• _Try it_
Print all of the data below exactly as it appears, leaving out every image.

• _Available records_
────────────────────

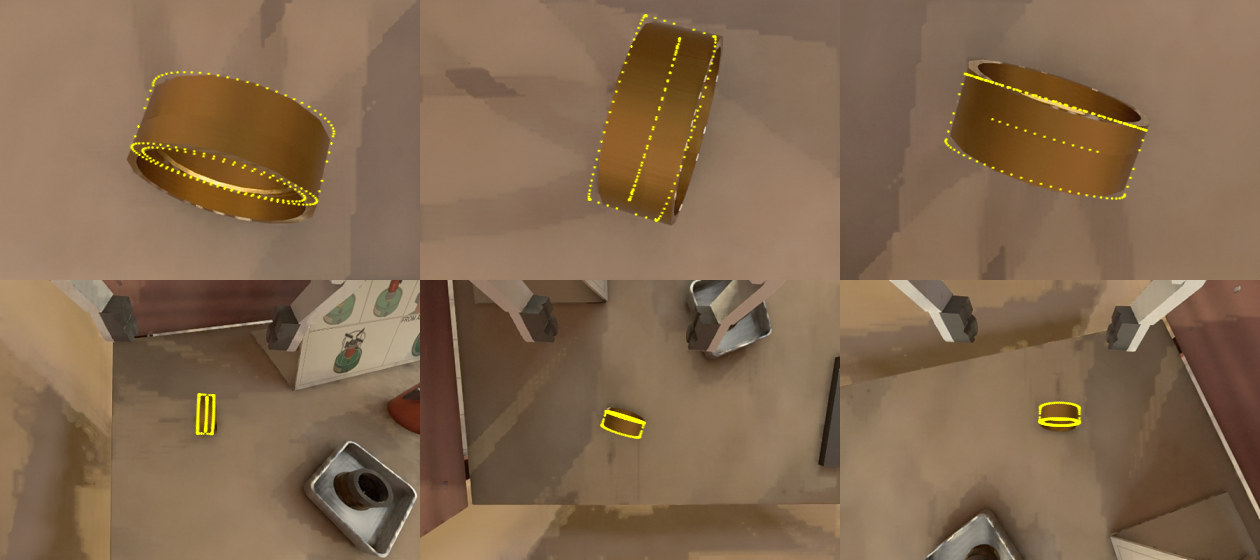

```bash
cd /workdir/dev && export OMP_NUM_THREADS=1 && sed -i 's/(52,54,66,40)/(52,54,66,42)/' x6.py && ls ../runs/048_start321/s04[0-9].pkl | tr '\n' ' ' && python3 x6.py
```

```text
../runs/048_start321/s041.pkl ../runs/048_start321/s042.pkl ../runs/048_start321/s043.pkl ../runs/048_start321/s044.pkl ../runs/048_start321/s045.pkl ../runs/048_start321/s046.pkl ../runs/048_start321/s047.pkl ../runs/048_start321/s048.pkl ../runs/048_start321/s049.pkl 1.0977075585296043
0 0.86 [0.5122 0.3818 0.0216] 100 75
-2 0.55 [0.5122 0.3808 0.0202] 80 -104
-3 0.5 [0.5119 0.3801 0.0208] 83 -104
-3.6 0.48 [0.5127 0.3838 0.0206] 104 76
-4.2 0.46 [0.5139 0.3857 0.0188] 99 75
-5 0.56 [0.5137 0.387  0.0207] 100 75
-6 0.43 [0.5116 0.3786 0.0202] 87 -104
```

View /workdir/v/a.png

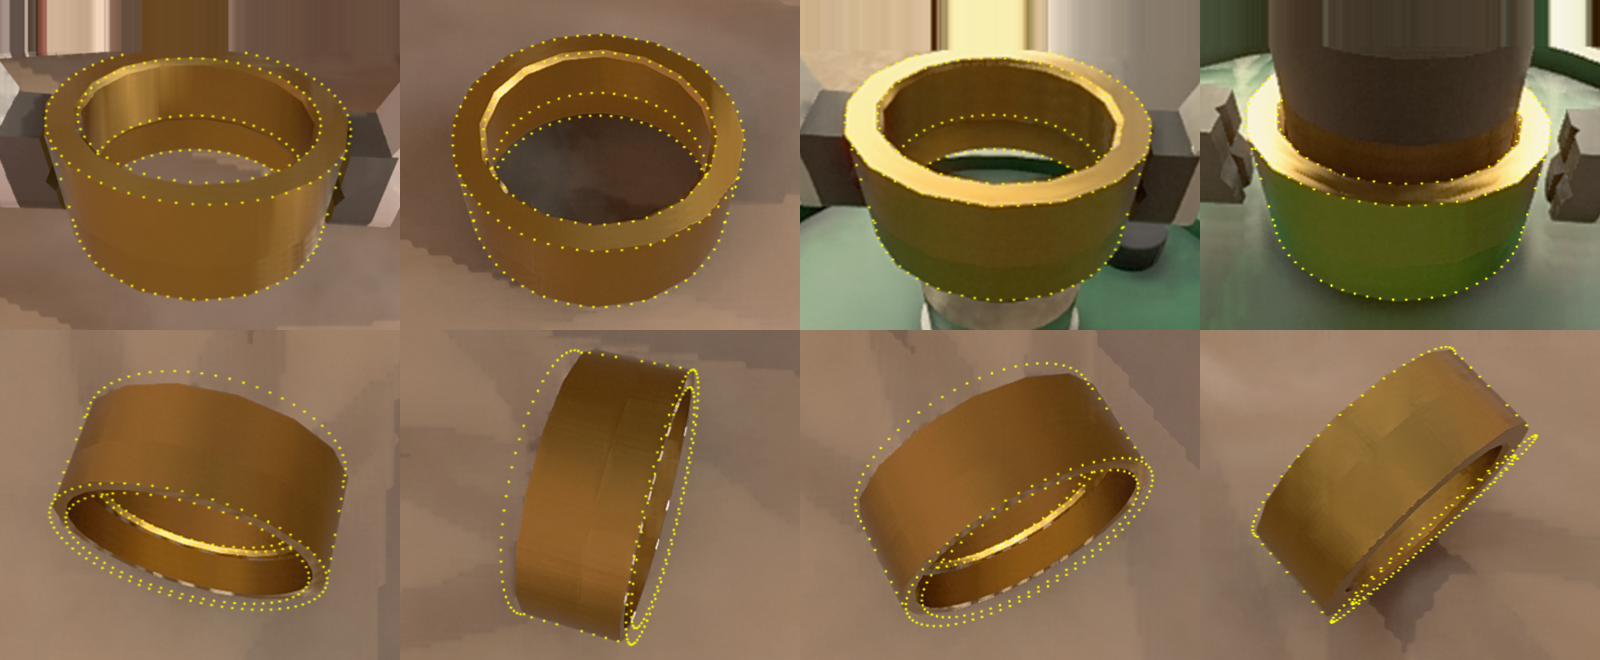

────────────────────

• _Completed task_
```bash
cd /workdir/dev && export OMP_NUM_THREADS=1 && sed -i 's/(52,54,66,40)/(52,54,66,42)/' x6.py && ls ../runs/048_start321/s04[0-9].pkl | tr '\n' ' ' && python3 x6.py
```

```text
../runs/048_start321/s041.pkl ../runs/048_start321/s042.pkl ../runs/048_start321/s043.pkl ../runs/048_start321/s044.pkl ../runs/048_start321/s045.pkl ../runs/048_start321/s046.pkl ../runs/048_start321/s047.pkl ../runs/048_start321/s048.pkl ../runs/048_start321/s049.pkl 1.0977075585296043
0 0.86 [0.5122 0.3818 0.0216] 100 75
-2 0.55 [0.5122 0.3808 0.0202] 80 -104
-3 0.5 [0.5119 0.3801 0.0208] 83 -104
-3.6 0.48 [0.5127 0.3838 0.0206] 104 76
-4.2 0.46 [0.5139 0.3857 0.0188] 99 75
-5 0.56 [0.5137 0.387  0.0207] 100 75
-6 0.43 [0.5116 0.3786 0.0202] 87 -104
```

View /workdir/v/a.png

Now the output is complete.